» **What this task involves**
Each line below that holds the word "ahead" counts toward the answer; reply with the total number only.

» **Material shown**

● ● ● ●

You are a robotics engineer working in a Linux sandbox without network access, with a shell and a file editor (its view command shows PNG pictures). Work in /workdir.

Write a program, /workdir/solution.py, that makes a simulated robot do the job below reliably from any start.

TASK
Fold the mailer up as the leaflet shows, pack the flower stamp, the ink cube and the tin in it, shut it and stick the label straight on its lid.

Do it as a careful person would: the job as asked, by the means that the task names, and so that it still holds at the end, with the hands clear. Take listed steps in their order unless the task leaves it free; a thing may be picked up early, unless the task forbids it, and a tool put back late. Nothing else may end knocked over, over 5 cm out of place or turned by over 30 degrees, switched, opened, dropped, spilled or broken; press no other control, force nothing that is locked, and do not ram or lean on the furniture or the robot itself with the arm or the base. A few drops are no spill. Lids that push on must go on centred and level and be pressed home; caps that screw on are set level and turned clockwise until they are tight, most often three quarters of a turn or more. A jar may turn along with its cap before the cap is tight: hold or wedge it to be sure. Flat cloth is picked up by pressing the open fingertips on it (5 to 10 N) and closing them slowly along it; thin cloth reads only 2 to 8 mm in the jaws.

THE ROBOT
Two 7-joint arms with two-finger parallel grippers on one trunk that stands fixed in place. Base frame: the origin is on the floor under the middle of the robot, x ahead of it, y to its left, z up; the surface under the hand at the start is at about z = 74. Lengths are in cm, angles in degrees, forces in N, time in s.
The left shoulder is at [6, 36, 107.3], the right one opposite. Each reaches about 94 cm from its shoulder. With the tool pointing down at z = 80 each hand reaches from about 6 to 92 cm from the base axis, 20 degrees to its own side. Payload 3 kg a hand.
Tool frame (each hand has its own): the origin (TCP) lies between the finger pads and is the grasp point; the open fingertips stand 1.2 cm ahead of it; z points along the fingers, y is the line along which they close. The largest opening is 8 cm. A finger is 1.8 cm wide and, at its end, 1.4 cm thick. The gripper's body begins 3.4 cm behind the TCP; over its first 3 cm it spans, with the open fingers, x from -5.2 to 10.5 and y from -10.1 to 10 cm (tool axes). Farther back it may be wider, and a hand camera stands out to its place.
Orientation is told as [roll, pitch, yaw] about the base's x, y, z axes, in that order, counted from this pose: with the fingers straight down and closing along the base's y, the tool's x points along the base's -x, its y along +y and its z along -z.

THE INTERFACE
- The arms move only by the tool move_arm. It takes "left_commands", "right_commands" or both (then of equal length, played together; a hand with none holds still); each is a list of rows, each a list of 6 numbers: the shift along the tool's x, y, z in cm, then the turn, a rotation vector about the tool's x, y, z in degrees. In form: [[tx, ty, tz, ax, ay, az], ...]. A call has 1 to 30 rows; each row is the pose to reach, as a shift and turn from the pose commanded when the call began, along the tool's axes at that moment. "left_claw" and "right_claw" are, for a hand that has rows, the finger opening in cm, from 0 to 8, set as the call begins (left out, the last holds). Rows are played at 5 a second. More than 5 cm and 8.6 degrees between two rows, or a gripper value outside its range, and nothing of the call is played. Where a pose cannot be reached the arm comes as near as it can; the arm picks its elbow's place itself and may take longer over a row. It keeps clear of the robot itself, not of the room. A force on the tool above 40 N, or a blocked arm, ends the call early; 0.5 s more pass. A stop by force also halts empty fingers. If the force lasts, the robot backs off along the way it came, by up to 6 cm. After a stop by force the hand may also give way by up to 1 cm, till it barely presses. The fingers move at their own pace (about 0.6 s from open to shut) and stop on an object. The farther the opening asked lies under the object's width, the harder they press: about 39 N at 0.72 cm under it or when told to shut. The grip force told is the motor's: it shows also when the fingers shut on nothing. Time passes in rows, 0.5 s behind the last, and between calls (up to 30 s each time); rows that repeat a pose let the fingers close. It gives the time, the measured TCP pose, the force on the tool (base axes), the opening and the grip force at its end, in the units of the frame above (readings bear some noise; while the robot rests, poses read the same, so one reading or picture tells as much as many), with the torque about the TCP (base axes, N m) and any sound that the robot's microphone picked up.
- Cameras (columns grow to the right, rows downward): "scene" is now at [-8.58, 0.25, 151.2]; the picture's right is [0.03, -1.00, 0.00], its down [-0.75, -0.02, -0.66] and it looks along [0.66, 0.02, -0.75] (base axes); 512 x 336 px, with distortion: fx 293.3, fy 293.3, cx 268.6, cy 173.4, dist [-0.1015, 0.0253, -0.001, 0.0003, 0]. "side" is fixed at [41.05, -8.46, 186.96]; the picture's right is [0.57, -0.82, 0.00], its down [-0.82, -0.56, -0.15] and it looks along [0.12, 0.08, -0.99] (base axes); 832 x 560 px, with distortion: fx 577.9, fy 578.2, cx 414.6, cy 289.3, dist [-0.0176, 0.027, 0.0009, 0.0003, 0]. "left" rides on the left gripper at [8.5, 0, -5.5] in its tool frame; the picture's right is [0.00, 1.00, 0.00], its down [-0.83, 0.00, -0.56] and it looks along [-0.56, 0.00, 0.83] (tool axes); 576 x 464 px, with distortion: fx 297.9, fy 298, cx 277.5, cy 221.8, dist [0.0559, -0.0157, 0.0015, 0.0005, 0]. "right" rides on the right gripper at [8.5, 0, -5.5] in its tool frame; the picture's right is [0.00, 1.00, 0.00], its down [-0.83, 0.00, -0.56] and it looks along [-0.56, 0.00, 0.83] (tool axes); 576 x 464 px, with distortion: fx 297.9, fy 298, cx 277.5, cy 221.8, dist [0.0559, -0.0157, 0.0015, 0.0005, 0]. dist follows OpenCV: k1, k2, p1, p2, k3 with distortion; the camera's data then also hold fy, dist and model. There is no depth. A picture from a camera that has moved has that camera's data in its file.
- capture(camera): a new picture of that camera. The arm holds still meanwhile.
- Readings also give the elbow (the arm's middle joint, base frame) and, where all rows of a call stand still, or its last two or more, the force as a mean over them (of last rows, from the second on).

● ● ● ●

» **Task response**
2